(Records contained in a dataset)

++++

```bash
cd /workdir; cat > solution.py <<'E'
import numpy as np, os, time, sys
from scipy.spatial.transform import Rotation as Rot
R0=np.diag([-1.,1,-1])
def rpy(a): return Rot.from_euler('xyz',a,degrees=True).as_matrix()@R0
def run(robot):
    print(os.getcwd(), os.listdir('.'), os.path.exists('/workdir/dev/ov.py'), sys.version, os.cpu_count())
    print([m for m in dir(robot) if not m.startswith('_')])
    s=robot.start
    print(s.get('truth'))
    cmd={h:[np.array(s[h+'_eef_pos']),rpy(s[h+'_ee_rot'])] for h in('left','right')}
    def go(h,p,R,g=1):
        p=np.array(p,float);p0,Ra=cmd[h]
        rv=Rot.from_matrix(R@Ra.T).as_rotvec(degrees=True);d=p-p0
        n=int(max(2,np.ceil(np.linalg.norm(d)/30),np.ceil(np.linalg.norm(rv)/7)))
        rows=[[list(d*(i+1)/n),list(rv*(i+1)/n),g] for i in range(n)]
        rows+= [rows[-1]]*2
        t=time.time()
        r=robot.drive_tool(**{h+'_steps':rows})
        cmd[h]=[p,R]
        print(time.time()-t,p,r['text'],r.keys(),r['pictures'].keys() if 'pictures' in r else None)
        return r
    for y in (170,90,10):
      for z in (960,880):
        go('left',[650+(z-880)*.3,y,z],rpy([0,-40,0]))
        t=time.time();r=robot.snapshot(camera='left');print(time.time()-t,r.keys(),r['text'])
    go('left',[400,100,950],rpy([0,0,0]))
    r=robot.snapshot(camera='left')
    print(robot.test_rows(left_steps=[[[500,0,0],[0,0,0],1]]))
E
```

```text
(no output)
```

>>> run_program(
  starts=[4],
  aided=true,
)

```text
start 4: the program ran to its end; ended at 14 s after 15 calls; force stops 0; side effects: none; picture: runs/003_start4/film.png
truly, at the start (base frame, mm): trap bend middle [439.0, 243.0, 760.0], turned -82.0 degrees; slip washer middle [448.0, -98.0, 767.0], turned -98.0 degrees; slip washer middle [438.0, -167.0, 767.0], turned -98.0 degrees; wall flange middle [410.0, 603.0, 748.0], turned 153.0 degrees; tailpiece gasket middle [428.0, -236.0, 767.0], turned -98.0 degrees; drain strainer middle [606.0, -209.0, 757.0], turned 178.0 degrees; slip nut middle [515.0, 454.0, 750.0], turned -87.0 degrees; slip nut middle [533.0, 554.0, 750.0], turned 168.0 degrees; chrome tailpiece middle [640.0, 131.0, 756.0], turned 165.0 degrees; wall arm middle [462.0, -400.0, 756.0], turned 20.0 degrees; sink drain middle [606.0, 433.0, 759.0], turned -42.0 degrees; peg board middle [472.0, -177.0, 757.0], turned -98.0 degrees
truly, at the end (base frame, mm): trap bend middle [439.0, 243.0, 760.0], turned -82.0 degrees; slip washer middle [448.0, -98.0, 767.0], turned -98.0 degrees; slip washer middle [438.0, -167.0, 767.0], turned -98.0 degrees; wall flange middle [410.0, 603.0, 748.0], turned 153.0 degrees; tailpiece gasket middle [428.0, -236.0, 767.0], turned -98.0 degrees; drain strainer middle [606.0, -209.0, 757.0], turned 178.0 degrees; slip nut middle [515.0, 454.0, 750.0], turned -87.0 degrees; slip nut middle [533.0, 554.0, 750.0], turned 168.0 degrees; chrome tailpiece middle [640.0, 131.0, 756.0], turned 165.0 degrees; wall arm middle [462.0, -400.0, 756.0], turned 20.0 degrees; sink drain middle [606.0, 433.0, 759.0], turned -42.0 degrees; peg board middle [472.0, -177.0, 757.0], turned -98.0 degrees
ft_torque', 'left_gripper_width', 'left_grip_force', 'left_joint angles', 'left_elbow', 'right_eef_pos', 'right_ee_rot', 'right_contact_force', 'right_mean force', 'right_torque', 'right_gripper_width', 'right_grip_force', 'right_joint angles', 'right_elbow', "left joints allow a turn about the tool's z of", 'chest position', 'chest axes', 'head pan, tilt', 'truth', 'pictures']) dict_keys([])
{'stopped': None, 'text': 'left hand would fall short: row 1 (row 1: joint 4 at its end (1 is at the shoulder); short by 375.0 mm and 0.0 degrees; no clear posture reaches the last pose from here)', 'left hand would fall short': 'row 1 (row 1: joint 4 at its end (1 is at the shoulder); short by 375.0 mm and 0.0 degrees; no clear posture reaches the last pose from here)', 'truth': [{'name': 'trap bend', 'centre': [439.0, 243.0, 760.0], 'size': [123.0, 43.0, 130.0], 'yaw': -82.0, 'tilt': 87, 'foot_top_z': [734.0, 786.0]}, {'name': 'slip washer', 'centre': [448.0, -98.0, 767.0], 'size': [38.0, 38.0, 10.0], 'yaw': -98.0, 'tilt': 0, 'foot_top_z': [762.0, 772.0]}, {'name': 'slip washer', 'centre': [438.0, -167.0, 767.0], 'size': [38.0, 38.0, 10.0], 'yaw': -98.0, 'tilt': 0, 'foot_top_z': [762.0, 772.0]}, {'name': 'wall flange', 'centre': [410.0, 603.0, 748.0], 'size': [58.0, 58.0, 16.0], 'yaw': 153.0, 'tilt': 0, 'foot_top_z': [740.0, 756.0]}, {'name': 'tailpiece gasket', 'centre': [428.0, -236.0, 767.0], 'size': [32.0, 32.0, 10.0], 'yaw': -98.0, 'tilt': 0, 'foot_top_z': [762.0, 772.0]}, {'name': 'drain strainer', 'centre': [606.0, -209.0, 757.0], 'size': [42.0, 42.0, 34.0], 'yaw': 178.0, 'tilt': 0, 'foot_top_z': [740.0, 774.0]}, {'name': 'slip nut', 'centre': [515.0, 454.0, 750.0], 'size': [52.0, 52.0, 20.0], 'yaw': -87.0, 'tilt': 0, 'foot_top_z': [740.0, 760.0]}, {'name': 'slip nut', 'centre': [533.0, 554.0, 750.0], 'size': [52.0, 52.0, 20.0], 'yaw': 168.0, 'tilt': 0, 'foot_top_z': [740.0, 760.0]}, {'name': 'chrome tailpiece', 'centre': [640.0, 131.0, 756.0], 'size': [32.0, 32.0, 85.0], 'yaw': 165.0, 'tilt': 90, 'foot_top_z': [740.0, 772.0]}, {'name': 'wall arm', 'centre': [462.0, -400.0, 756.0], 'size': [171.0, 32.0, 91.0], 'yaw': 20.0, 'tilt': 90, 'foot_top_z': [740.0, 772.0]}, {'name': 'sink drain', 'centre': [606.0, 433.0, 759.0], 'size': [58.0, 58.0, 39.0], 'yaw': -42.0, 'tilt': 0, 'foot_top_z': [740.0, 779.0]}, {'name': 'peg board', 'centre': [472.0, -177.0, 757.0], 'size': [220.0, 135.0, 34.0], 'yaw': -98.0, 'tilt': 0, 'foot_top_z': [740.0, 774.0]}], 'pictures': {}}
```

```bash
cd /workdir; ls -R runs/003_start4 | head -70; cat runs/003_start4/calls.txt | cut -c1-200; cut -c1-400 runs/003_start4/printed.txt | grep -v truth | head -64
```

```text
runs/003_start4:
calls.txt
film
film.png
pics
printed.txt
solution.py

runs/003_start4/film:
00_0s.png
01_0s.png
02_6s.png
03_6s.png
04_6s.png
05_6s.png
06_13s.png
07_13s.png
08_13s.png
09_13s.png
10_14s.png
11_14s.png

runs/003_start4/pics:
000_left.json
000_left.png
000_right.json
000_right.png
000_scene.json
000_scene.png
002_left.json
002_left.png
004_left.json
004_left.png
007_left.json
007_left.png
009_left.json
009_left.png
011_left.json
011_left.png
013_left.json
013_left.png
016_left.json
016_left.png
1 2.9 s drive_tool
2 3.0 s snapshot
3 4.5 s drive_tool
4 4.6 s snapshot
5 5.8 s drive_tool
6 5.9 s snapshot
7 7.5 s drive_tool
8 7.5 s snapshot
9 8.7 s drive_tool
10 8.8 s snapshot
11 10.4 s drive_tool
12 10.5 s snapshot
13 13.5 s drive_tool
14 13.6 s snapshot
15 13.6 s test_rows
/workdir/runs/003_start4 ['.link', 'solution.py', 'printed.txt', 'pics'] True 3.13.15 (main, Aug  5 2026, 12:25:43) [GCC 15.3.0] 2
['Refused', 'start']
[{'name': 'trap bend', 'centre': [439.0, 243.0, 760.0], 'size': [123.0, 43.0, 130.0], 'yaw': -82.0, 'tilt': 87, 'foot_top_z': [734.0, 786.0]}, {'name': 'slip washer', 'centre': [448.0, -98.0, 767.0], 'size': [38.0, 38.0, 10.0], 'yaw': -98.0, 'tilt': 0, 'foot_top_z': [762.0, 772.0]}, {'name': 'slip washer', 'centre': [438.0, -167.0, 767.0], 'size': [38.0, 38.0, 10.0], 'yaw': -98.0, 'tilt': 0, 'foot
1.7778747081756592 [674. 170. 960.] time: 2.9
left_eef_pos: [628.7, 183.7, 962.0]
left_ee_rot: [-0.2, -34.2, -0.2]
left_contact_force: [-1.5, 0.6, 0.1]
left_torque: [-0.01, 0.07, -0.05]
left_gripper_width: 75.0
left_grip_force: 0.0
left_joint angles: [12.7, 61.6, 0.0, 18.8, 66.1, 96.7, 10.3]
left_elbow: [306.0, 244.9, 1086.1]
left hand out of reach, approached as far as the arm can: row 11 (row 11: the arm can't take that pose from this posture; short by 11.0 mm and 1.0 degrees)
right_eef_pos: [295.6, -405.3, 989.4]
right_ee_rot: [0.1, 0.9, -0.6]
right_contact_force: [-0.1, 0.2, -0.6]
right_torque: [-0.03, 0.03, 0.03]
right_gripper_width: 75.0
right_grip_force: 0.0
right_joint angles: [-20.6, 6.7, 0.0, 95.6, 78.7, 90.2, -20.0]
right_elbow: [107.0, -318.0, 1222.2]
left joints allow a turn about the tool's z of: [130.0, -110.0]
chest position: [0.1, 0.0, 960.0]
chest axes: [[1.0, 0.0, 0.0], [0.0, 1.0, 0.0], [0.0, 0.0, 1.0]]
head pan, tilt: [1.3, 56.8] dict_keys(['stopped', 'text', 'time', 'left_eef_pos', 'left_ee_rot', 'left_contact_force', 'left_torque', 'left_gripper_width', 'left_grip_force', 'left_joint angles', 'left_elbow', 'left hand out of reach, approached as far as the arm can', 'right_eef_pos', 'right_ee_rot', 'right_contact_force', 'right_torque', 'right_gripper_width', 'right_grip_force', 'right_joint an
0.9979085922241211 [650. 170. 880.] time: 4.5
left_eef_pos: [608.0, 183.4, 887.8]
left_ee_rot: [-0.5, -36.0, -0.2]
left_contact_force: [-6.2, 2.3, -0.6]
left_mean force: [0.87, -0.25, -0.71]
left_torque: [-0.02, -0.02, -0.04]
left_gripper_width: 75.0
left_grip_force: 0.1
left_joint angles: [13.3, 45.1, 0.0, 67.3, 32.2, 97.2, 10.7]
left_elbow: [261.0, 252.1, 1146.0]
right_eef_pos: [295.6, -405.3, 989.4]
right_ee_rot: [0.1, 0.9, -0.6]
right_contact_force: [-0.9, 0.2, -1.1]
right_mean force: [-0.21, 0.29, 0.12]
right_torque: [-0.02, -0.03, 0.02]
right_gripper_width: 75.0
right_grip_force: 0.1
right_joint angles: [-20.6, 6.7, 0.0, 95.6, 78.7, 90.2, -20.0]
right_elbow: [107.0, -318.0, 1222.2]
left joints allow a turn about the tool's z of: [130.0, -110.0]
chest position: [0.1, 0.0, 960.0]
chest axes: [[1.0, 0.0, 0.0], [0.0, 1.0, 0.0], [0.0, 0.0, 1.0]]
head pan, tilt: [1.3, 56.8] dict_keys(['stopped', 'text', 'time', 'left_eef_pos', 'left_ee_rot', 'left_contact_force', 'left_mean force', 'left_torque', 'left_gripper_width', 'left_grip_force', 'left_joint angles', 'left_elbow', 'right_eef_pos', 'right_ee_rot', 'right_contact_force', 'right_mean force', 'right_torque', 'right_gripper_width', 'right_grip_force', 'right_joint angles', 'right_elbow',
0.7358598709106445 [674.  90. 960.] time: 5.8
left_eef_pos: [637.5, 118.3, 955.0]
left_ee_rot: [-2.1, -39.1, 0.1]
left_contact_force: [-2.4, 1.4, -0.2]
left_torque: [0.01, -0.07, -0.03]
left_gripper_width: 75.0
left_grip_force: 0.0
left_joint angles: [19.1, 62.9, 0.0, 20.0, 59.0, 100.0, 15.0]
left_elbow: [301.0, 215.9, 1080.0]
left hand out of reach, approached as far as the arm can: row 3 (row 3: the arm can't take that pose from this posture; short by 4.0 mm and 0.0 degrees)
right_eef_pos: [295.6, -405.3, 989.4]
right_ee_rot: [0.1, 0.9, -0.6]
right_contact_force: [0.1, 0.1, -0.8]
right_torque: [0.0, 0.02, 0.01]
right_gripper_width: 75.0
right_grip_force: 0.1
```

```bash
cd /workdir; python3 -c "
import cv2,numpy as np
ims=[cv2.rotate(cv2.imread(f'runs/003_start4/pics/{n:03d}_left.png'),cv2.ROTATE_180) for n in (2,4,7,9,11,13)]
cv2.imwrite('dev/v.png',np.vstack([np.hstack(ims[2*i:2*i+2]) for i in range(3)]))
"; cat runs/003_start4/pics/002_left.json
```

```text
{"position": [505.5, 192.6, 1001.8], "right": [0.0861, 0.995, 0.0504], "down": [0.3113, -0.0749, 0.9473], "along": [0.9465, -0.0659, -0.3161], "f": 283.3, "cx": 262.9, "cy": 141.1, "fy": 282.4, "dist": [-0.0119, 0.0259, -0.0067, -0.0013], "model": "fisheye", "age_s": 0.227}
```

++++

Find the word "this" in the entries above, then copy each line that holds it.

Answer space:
left hand out of reach, approached as far as the arm can: row 11 (row 11: the arm can't take that pose from this posture; short by 11.0 mm and 1.0 degrees)
left hand out of reach, approached as far as the arm can: row 3 (row 3: the arm can't take that pose from this posture; short by 4.0 mm and 0.0 degrees)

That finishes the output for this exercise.